The K-1 Attack is one Slovakian’s vision of a hunkered down, slash-cut, sexed-up, air-scooped atomic-bombed crustacean, and you either buy it or you don’t. We do. The K-1 Attack has got it all going on, but at a stiff price.
The Slovak in question, Dick Kvet?anský, started K-1 Styling & Tuning (now called K-1 Engineering) in the suburbs of Bratislava around 1990 to produce fiberglass faux-exotic body kits for the GM F-body Chevy Camaro/Pontiac Firebird. The kits included the Turborossa (Ferrari quickly sued), the K-25 Anniversary (a Countach knockoff), and the Evoluzione, which perhaps avoided legal trouble because it blended Ferrari themes with those of other cars, including the C4 Corvette and Huggy Bear’s pimpmobile.
After all that, the Attack was K-1′s next project, and a great leap forward it was. Styled by Kvet?anský’s pal Juraj Mitro, the Attack is a two-seat roadster—there’s no top—built on its own steel-tube space frame and clad in a stiletto-shaped fiberglass body with Lamborghini-style scissors doors (motorization is an option) and a carbon-fiber belly pan. Except for a few Grand Canyon-sized panel gaps, the whole car has the highly teased styling and factory-finished polish of an auto-show concept car.

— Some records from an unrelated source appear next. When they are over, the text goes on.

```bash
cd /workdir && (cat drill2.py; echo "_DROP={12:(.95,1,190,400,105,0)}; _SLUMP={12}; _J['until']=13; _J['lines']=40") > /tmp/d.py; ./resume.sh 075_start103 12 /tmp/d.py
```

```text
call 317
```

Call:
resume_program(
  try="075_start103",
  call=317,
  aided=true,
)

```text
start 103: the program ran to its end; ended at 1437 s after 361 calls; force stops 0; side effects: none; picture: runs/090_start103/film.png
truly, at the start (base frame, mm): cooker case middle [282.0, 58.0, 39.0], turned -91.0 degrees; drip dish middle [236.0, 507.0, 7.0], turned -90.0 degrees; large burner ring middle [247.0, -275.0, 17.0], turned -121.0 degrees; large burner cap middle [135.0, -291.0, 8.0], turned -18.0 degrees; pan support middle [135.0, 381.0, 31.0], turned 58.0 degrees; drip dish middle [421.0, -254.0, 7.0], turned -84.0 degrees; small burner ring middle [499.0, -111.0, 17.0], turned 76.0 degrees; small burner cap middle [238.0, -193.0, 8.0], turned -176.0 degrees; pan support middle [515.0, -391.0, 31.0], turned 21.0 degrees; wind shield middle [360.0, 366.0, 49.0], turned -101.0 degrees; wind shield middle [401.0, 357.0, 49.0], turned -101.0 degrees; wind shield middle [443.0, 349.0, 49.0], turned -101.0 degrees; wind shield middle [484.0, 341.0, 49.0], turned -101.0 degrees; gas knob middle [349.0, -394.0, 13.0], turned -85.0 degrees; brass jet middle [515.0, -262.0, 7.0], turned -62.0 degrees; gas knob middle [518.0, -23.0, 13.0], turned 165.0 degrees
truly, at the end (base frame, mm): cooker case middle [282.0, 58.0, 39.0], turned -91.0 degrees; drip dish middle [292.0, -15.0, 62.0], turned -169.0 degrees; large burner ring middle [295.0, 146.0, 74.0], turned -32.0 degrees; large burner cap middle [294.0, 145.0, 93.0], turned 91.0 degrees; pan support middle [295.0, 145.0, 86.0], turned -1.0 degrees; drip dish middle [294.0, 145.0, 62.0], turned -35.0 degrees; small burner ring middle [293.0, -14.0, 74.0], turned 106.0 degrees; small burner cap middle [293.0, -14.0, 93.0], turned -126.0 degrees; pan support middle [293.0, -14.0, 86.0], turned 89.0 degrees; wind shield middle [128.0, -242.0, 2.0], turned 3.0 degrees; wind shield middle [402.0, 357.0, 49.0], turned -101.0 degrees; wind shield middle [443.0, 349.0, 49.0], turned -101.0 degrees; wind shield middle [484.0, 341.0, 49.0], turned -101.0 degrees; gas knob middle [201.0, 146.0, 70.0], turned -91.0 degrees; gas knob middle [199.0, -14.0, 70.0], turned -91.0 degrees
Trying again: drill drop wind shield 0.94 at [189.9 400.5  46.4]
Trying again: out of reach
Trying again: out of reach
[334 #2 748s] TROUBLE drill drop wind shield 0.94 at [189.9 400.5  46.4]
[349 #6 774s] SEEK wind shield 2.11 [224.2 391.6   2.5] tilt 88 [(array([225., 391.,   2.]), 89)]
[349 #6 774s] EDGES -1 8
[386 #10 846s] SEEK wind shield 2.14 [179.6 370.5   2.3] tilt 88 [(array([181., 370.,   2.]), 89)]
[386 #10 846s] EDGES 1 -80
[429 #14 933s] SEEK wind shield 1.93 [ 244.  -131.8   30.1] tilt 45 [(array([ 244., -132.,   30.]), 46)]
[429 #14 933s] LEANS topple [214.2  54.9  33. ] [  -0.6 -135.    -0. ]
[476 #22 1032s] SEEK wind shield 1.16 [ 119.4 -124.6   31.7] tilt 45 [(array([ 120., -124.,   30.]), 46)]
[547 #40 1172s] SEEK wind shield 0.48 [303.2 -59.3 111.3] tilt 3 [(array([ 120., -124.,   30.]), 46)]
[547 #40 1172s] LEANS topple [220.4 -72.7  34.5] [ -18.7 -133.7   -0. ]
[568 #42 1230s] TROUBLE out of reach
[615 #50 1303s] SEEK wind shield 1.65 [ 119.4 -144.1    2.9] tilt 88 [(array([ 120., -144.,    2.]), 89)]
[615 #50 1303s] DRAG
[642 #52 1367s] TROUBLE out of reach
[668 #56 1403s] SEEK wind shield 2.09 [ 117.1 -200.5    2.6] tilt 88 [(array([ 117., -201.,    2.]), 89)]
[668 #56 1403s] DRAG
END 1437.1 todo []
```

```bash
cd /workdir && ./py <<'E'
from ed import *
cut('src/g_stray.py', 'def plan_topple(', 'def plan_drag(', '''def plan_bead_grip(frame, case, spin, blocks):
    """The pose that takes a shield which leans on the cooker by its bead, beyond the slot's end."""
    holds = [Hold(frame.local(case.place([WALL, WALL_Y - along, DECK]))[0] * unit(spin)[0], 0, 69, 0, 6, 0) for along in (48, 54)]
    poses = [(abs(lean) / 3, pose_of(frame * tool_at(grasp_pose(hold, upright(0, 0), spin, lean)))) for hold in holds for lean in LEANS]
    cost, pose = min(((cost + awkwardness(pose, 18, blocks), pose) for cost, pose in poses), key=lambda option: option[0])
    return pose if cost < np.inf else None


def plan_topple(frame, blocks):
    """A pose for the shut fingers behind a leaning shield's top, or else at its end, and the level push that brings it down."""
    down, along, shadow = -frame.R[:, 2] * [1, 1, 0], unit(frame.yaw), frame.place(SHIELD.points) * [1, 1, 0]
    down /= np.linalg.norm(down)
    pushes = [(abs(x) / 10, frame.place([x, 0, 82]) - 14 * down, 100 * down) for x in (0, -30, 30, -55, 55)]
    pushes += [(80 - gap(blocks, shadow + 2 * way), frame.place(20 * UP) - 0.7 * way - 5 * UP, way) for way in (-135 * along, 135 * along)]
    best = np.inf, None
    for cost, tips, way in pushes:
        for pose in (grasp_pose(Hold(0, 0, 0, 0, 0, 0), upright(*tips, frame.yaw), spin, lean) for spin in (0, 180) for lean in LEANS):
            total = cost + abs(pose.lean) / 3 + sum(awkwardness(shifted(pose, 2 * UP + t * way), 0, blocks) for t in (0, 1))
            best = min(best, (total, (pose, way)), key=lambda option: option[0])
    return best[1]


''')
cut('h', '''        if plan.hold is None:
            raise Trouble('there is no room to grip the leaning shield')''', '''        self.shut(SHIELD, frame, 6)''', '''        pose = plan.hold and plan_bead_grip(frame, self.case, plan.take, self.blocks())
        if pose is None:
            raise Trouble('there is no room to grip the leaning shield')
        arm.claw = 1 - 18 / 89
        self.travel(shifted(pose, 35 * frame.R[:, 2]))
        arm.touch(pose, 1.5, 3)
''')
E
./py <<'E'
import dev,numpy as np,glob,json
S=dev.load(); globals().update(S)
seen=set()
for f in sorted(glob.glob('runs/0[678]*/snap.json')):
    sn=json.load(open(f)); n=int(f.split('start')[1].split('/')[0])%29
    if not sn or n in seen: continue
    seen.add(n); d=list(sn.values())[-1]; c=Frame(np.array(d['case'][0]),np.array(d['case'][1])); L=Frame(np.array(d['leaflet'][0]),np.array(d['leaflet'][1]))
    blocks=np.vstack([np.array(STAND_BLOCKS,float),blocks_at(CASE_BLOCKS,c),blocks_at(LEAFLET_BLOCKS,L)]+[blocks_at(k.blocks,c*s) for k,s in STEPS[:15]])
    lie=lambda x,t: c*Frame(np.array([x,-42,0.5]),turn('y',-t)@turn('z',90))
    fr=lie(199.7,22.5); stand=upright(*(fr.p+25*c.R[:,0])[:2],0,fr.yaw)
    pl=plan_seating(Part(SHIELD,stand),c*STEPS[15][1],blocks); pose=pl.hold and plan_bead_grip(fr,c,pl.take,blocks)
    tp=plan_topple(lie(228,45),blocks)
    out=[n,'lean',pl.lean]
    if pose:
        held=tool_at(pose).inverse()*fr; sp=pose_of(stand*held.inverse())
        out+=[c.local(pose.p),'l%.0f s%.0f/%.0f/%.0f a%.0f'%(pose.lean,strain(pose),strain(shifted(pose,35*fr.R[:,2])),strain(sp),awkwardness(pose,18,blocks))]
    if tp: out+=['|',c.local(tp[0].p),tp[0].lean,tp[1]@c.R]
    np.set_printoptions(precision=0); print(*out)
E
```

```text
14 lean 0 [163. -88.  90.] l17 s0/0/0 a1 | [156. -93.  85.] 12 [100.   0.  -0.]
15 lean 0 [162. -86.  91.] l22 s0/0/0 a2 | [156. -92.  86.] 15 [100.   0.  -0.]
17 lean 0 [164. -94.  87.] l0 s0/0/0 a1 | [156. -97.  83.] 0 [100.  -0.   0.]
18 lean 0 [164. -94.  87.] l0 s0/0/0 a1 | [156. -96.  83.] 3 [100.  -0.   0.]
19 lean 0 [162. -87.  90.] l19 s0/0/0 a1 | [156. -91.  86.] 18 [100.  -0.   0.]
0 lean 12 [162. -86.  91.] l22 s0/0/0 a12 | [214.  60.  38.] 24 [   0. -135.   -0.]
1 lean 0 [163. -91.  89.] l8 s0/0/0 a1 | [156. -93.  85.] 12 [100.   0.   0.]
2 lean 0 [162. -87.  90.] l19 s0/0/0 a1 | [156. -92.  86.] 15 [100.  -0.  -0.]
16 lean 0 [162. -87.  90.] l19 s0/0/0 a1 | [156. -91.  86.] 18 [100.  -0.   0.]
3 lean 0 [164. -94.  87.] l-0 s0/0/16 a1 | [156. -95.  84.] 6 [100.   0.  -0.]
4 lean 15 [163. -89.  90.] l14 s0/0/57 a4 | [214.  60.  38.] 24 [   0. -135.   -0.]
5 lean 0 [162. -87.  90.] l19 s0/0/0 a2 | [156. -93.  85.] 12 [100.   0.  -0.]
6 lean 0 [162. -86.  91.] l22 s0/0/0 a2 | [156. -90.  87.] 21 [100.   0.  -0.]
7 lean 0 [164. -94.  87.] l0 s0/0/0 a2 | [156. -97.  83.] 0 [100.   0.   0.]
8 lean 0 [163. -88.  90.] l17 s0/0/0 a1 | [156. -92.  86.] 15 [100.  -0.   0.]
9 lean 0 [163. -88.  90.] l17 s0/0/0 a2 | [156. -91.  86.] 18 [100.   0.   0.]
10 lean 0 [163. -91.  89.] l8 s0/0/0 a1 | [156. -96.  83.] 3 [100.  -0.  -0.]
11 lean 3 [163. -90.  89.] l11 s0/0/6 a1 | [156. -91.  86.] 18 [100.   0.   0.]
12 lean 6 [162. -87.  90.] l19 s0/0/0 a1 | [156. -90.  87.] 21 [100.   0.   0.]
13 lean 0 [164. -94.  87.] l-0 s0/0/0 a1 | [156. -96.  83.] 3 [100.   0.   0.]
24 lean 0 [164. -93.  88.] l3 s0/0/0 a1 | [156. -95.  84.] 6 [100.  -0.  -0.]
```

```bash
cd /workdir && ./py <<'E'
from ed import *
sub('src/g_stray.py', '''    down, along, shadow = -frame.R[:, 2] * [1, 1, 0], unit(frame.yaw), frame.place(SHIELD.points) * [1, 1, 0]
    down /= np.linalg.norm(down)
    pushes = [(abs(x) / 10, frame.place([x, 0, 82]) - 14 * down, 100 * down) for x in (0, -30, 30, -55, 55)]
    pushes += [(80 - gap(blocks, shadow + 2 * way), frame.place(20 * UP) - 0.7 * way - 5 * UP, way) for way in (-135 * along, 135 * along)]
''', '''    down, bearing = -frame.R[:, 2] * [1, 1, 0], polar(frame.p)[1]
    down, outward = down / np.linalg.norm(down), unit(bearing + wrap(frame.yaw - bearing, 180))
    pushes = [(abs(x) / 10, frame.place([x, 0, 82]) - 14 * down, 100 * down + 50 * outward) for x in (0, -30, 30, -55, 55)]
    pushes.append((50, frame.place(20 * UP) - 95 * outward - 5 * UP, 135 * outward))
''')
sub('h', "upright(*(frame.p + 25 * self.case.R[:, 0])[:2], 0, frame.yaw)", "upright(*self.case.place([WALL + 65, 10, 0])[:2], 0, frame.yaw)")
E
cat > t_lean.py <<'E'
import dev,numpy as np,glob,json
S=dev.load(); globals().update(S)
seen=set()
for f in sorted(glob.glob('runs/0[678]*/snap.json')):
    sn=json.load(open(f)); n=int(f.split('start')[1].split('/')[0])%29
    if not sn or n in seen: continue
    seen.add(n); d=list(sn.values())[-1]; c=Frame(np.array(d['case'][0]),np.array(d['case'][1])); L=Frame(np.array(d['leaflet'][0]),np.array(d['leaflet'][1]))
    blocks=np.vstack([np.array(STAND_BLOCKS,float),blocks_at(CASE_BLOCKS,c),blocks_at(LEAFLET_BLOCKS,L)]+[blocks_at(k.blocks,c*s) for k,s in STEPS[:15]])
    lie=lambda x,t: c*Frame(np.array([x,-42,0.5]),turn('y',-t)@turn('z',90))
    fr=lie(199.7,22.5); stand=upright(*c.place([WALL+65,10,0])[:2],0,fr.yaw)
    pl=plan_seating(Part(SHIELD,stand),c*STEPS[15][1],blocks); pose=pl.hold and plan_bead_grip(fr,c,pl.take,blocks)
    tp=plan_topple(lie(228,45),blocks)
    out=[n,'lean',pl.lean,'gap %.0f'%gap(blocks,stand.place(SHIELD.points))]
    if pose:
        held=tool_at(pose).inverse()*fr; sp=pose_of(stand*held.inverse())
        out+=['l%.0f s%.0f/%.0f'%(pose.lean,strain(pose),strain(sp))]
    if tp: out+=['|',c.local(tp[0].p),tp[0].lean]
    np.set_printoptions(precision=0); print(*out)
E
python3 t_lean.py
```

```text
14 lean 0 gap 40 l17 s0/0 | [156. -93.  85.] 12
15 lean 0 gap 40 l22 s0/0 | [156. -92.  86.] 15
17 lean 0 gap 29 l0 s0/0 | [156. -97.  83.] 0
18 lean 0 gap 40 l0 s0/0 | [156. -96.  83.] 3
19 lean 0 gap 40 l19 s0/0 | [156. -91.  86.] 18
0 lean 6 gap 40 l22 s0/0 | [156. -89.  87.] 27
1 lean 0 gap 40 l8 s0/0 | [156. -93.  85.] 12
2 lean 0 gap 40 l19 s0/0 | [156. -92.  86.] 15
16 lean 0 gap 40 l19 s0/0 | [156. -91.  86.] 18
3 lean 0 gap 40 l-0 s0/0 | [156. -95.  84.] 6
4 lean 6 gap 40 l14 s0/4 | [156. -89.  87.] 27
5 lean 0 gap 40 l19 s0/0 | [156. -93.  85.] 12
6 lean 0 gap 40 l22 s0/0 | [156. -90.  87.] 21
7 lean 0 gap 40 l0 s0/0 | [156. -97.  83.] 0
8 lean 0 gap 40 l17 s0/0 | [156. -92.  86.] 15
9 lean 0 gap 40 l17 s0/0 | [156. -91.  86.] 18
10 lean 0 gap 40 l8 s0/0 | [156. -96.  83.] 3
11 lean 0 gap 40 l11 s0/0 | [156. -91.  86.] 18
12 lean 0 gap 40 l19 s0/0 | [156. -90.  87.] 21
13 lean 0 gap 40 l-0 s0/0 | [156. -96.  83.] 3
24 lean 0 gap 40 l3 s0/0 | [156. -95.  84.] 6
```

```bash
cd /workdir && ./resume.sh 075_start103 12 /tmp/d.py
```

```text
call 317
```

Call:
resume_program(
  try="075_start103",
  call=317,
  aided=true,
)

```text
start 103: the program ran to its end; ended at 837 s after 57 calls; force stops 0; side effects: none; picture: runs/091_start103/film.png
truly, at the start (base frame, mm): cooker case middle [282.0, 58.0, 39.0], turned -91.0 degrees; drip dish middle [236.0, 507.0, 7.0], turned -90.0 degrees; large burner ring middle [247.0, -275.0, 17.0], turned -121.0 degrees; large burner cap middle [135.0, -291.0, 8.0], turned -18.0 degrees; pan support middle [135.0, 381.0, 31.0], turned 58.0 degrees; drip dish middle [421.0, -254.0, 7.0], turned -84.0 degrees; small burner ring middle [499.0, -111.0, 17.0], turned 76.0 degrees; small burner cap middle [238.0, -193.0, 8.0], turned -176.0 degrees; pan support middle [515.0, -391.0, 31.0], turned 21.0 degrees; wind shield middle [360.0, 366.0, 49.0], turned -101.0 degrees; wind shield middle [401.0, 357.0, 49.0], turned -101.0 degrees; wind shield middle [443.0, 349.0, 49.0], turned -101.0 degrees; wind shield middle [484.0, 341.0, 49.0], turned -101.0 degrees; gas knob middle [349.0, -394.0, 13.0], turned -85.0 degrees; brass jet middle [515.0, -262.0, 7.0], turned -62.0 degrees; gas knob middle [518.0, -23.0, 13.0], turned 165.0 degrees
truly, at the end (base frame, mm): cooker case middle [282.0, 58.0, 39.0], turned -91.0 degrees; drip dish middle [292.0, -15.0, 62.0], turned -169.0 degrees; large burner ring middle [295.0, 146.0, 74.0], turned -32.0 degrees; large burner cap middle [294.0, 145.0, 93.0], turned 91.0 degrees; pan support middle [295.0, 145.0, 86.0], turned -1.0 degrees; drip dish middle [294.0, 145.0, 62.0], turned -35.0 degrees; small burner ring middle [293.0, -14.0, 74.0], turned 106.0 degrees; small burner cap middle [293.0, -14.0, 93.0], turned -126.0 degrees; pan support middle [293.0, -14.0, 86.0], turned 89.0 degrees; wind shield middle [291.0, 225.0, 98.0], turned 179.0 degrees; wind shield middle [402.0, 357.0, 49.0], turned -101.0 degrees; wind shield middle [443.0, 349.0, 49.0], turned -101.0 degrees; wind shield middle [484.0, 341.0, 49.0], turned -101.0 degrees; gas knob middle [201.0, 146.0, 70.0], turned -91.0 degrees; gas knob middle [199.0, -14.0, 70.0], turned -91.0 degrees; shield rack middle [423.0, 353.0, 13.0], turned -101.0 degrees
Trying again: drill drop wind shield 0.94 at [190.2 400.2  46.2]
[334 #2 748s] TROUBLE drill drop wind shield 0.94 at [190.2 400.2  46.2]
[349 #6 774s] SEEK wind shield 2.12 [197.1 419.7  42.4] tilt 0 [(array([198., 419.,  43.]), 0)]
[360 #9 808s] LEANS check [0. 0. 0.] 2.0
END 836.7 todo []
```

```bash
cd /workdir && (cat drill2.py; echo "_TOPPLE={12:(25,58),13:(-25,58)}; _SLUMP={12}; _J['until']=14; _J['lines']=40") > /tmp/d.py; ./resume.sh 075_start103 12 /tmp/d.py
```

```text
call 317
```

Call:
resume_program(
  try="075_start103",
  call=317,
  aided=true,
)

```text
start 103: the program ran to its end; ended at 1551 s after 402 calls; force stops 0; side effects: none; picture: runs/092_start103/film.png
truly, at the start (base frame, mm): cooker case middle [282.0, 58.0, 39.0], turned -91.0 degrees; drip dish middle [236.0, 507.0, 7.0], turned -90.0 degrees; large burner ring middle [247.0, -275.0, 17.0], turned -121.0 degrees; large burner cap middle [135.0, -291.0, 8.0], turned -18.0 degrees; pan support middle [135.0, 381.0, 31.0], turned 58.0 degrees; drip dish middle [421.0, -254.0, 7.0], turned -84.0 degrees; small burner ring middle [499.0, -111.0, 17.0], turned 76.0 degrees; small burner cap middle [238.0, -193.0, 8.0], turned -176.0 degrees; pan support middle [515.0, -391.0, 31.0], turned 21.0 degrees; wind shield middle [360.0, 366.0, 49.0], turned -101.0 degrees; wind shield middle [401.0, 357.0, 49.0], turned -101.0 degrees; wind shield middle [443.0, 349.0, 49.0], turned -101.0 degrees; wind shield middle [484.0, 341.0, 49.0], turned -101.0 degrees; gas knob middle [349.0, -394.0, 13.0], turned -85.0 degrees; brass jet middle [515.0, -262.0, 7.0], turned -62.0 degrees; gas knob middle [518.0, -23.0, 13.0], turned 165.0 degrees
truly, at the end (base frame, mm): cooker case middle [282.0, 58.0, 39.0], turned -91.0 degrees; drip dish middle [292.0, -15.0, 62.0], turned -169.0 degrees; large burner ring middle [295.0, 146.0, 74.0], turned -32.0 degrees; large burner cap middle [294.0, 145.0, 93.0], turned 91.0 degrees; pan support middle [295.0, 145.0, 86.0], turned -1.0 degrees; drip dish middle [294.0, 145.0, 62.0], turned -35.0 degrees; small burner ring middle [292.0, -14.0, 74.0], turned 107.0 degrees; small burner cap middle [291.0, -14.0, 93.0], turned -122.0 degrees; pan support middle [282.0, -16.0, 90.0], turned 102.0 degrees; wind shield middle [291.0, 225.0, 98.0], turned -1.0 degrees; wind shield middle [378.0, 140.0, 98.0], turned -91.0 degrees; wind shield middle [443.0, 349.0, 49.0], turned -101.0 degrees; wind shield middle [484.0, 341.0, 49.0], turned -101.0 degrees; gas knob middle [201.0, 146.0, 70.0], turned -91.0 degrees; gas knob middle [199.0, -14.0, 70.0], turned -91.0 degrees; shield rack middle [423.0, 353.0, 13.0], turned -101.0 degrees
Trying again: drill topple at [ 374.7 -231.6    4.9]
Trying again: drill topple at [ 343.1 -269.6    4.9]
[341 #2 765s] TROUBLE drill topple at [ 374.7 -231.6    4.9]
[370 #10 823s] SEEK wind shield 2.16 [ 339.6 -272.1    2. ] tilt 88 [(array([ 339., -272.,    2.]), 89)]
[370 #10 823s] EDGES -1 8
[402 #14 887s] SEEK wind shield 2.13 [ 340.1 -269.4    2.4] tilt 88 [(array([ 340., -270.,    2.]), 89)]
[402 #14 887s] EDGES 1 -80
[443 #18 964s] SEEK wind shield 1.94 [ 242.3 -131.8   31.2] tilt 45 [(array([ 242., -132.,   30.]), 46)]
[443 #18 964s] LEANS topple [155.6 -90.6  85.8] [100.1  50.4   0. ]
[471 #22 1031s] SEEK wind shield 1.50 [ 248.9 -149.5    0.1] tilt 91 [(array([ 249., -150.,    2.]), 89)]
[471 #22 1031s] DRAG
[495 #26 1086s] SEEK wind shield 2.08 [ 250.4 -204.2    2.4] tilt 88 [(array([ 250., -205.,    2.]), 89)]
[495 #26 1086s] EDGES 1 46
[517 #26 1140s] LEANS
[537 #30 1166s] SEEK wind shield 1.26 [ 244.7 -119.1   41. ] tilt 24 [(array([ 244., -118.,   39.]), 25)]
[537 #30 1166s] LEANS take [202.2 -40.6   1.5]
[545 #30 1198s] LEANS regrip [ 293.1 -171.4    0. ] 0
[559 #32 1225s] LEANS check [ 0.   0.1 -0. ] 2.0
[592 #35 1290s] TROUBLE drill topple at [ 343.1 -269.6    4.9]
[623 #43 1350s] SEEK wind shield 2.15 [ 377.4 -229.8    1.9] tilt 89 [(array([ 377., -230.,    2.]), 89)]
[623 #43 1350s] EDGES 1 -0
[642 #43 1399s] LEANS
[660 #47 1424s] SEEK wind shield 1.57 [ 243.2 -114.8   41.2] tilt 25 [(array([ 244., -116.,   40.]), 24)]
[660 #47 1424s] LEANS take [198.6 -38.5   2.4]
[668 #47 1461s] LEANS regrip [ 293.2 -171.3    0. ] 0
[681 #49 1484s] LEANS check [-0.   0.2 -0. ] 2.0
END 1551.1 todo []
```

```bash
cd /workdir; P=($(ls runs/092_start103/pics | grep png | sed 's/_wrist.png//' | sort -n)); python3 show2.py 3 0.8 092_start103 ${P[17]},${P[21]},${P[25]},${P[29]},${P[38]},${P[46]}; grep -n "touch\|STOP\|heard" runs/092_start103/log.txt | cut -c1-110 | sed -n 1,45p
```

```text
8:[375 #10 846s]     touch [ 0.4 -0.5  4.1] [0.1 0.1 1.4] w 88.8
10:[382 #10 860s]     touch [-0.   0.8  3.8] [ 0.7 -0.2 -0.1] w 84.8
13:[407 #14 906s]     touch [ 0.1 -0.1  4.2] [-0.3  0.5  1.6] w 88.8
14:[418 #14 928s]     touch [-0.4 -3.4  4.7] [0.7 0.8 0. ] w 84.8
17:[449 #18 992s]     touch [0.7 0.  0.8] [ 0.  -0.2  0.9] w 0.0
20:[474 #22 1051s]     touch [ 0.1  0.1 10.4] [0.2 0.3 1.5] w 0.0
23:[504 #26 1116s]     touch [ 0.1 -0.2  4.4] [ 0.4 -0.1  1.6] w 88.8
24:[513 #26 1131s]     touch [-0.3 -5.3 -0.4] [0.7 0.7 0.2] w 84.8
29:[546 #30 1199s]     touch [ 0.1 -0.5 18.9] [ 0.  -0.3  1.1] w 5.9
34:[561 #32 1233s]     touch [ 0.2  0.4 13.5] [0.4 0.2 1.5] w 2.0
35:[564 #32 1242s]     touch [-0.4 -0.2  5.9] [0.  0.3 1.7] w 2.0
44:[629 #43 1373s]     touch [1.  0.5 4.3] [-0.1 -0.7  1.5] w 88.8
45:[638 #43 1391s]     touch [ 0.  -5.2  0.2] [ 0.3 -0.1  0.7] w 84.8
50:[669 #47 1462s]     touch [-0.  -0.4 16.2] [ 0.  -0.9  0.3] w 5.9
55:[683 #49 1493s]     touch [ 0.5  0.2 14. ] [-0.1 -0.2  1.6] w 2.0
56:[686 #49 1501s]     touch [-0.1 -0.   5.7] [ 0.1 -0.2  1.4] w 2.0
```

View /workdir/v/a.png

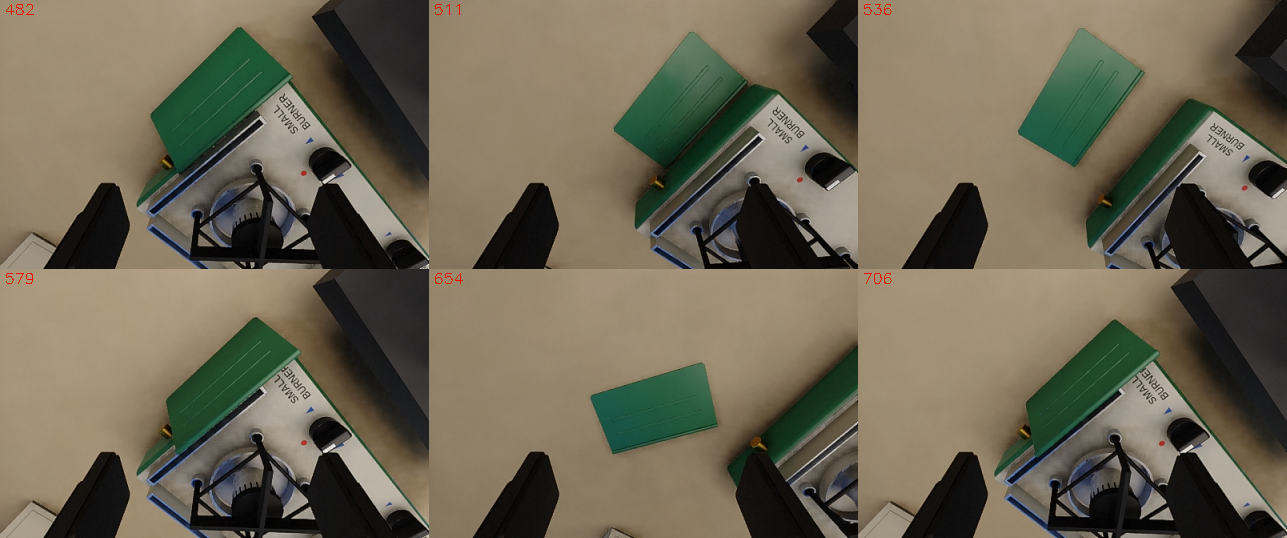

Much of the credit for that goes to Jay King at Ultimate Kit Builders in Danbury, Connecticut, who took over the build of this car from a distraught customer and had war stories to tell of hieroglyphic instructions, ill-fitting parts, and missing vitals such as the emergency brake, which King fabricated from scratch (builders can exchange info at the K-1 forum www.attackforums.com). Still, King became so enamored with the Attack that he signed up to be the U.S. distributor and is currently in negotiations with K-1 to buy the tooling and make the kits for the U.S. market.
The engine and the front suspension of a front-drive car are grafted, struts and all, onto the rear quarter of the K-1 behind the cockpit. In Europe, the preference is for 2.5-liter V-6 Ford Mondeo units; however, our test car had a 220-hp, 2.2-liter Honda H22A four-cylinder from a circa-1995 Japanese domestic-market Prelude hooked to a five-speed manual from a 1998 Accord. The front suspension is K-1′s own design, using pyramid-shaped control arms levered on inboard Audi shock absorbers. The shocks poke through holes in the nose cone, allowing the driver to watch the front suspension twitch and spasm as the 18-inch Moda wheels and Goodyear Eagle F1 tires (225/40 front, 275/35 rear) roll over bumps.
Neon-blue Dakota Digital gauges and hard-shell seats sporting a funky dog’s-paw-pad arrangement augment the car’s futuristic weirdness. But the Attack is unexpectedly comfortable and capable on the road. The dynamics are well sorted, with the mid-engine layout, quick steering, and competent suspension tune keeping it stable and stuck in corners up to 0.95 g on the skidpad. The body roll is restrained, and the chassis swallows road blight without shedding pieces, not always a given in kit cars. Except for some slop in the pedals, the Attack’s overall sophistication is surprising.
The basic Attack kit is $25,000, which buys the frame, the unpainted body shell, a big baggie of unmarked fasteners, and a couple years’ worth of headaches. If King’s deal happens, the Attack will sell for $45,000 as an assembled and unpainted rolling chassis with the major problems sorted. King, whose main business is tuning Japanese cars, figures a fully finished Attack will attack its owner’s wallet for at least $75,000, or up to $100,000 for a supercharged version making 300 horsepower.
The 2369-pound Attack sheared one of its relatively new aftermarket half-shafts after just a few charges up the drag strip. Bad metallurgy was the possible culprit. The 60-mph run in 7.0 seconds and the quarter in 15.3 seconds at 89 mph might have been fleeter were there more time to discover the best launch technique. In almost every other aspect, the Attack is hard to assail except on price, which at least purchases absolute novelty, something that is rarely cheap.